The demand for power in Vietnam is growing fast—about 15 percent each year. Eight nuclear reactors will be built between now and 2030. The technology is Russian, but there has been little foreign investment in the electricity sector in Vietnam (although US power company AES has agreed to invest in a $1.6 billion, 1,200 megawatt plant).

One of the reasons cited by experts for the problems is price regulation. Prices are kept low by the government, something which has also stymied interest in the sector by foreign investors, so freeing up the sector will necessarily mean higher prices.

Nguyen Huong Giang runs a nail salon in a street with many other small beauty parlours and salons. She says she’s also been losing business because of the power cuts, but unlike Tuan reckons fair warning is rarely given, something which EVN could in theory be fined for.

‘The price is increasing but the power cuts are continuing,’ she says, ‘the price has been increasing more and more (in recent years).’ A steep increase in price would be widely unpopular with the public, who already worry about inflation. However higher prices may be accepted as a necessary evil if the lumbering state owned enterprise shapes up.

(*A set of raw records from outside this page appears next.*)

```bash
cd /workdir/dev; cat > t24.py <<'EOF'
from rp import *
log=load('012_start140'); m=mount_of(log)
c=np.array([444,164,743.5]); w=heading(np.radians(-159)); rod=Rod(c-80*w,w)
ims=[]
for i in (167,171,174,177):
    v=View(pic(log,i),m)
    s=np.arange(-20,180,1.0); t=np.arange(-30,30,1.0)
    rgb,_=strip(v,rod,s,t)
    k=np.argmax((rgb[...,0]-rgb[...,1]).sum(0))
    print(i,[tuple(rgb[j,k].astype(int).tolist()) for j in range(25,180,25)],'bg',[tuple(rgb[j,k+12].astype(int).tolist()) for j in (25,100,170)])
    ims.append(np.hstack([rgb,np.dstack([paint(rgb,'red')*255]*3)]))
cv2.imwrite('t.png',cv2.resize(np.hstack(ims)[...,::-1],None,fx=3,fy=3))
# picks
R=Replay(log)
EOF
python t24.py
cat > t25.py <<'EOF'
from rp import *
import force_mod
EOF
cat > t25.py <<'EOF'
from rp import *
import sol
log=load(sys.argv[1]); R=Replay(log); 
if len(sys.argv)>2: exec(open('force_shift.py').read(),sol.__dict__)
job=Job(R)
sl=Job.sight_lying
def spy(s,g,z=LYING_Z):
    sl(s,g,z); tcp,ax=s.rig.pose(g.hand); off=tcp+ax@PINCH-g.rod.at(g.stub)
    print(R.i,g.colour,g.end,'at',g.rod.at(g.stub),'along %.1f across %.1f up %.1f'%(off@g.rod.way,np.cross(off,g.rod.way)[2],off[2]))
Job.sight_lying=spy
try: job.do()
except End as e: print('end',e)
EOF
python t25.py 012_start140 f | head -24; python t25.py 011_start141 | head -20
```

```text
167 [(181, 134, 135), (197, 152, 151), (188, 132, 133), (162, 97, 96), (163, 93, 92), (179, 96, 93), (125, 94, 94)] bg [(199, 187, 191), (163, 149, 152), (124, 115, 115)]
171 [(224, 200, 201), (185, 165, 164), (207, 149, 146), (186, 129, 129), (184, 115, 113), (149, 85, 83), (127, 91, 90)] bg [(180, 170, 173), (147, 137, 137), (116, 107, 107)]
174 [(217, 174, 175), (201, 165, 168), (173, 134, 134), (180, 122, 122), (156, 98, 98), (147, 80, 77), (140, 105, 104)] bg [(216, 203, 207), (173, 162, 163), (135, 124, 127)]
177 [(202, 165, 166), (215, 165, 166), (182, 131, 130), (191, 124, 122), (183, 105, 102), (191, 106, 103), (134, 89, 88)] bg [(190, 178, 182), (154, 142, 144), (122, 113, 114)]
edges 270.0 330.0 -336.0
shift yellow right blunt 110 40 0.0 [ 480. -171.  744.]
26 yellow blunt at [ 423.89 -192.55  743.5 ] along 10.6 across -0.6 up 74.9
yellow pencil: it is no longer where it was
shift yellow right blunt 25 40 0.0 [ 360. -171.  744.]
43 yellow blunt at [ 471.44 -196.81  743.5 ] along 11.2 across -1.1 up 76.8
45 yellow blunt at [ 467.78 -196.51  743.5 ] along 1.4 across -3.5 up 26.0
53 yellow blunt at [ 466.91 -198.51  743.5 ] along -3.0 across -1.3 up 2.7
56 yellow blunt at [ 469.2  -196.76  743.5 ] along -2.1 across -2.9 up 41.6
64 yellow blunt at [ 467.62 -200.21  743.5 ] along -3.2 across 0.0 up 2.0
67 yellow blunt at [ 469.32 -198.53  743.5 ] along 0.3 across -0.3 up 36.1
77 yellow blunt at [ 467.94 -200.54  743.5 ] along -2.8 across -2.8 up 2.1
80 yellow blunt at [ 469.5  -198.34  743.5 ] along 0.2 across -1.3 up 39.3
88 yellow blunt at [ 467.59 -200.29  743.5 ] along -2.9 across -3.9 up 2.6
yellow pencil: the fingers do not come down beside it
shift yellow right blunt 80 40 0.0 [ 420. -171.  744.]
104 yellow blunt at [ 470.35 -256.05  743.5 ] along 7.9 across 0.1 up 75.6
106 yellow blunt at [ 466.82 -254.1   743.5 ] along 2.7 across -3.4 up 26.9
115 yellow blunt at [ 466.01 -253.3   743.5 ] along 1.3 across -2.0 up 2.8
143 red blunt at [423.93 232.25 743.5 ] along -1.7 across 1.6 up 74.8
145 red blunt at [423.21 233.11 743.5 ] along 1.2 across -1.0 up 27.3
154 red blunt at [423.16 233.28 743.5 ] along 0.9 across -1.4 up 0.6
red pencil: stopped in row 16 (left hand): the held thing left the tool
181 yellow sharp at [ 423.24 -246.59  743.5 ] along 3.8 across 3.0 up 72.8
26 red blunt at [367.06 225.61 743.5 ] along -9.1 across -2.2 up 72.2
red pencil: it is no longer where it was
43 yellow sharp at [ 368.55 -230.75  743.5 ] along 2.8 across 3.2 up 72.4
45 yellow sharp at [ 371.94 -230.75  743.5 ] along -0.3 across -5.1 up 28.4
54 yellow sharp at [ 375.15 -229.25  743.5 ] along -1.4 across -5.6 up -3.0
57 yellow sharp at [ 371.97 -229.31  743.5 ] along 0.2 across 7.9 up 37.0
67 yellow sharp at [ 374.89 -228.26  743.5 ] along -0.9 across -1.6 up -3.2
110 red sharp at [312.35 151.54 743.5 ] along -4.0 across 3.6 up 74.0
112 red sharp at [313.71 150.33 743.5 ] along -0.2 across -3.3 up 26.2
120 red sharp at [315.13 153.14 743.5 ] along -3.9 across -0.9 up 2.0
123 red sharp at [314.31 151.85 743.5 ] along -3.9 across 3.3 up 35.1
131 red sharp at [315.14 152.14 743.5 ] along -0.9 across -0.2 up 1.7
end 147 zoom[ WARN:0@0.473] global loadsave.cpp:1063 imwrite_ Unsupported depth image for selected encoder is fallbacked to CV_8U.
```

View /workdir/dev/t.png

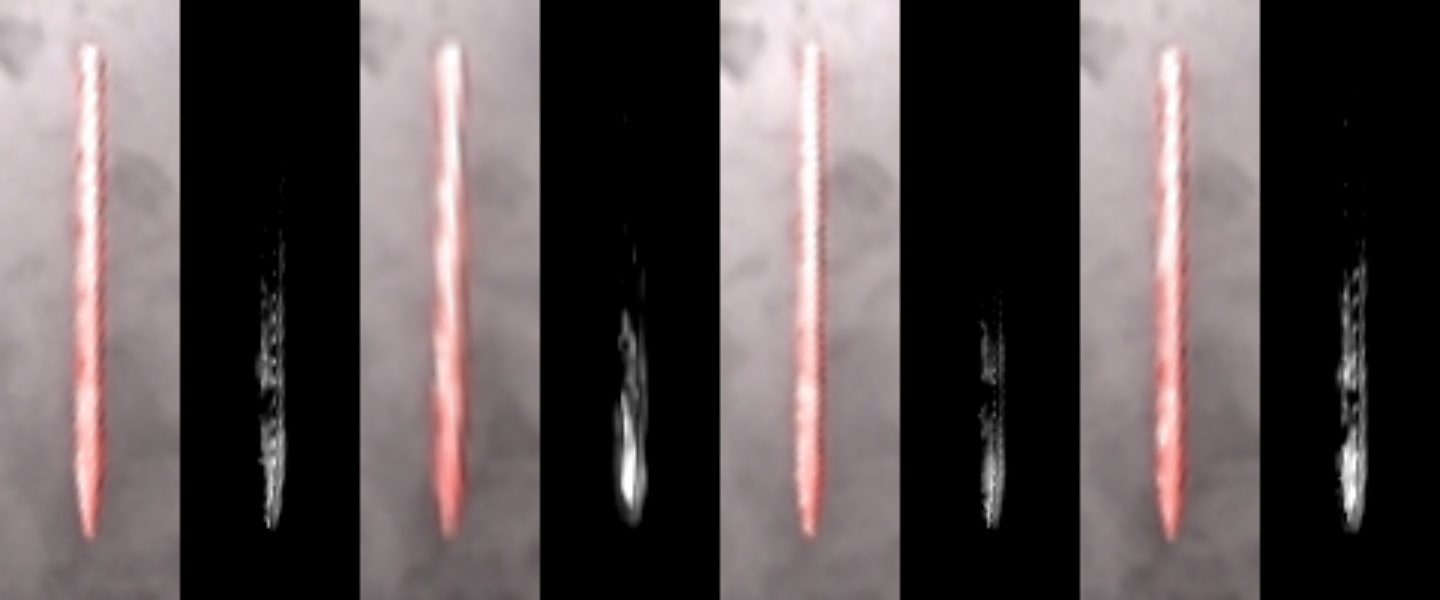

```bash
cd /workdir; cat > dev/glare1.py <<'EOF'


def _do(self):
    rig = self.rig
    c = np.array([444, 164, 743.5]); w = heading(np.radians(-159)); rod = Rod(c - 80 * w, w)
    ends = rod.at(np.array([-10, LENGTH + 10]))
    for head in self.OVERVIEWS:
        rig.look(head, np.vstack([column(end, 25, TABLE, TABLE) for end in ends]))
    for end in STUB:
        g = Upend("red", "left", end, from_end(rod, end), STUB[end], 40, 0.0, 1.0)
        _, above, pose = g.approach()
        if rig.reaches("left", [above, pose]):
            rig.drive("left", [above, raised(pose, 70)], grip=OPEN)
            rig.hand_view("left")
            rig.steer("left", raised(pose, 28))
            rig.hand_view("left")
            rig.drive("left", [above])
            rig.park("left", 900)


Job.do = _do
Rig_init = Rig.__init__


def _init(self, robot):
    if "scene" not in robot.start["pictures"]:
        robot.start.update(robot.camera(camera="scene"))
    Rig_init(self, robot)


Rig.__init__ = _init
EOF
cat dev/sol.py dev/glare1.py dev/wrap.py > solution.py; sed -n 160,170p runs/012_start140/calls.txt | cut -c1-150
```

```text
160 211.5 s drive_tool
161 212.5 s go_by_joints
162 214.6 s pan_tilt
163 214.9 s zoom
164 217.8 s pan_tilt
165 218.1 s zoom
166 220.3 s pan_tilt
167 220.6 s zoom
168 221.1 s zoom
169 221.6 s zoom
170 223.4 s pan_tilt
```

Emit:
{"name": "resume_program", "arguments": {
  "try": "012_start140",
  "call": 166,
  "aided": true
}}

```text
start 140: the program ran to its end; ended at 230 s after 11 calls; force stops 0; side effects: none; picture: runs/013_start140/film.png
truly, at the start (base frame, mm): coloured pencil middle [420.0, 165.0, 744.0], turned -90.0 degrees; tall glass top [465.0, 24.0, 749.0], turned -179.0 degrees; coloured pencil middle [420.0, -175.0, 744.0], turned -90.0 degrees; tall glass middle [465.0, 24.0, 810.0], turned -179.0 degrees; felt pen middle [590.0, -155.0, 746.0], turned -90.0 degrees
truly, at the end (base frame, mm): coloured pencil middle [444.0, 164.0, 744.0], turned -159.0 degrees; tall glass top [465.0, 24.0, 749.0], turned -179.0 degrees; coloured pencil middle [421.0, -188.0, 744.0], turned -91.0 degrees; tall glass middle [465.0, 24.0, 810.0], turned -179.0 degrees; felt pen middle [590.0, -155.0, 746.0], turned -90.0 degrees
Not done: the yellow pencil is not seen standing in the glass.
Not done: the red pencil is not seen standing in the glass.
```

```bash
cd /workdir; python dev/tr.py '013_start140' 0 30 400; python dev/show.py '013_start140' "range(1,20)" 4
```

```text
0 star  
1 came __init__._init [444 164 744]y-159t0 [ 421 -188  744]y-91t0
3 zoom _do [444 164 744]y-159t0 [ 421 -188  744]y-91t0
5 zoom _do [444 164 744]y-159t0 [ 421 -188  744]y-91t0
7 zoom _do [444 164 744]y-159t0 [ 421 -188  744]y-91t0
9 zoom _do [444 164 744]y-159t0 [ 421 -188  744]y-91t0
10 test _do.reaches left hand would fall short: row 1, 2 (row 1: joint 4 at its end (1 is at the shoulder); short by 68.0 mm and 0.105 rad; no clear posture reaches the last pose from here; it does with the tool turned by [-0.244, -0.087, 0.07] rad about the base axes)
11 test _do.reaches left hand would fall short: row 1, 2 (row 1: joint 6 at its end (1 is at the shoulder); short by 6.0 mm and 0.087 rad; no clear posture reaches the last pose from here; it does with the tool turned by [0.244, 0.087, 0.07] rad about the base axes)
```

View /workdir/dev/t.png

‘I think there are limitations in management,’ says Giang, voicing an opinion many people have of their government-run enterprises.   

The Chairman of EVN, Dao Van Hung, expressed frustration to local media last month, noting that low prices meant the company was unable to ensure profitability, and thus earn the foreign investment it wants.

The company has lost more than 4.7 trillion VND buying power to meet demand. Hung also pointed out that EVN shouldn’t be singled out as it only held a monopoly on distribution and purchase of power; PetroVietnam and coal company Vinacomin also produce power. Renewable sources of energy have been discussed but funding remains an issue.

That the power cuts are affecting business and are also becoming politically sensitive is obvious.

According to reports, tourists have been getting stuck in hotel elevators during unannounced blackouts and companies are spending large amounts of money to keep their generators running. People have begun cancelling tours and hotel stays.

Earlier, farmers forced government officials to sit in 40 degree sun in north central Thanh Hoa Province, urging them to explain why they had had to endure so many power outages.  

The government has told state media that production increased by 17 percent this year, but it’s still not enough to cover what is needed. Government assurances that it has told Electricity of Vietnam to improve and increase its purchases of electricity have been met with much cynicism.

‘When the government is spending money to buy power from foreign countries like China we don’t know where the power is going,’ Giang says.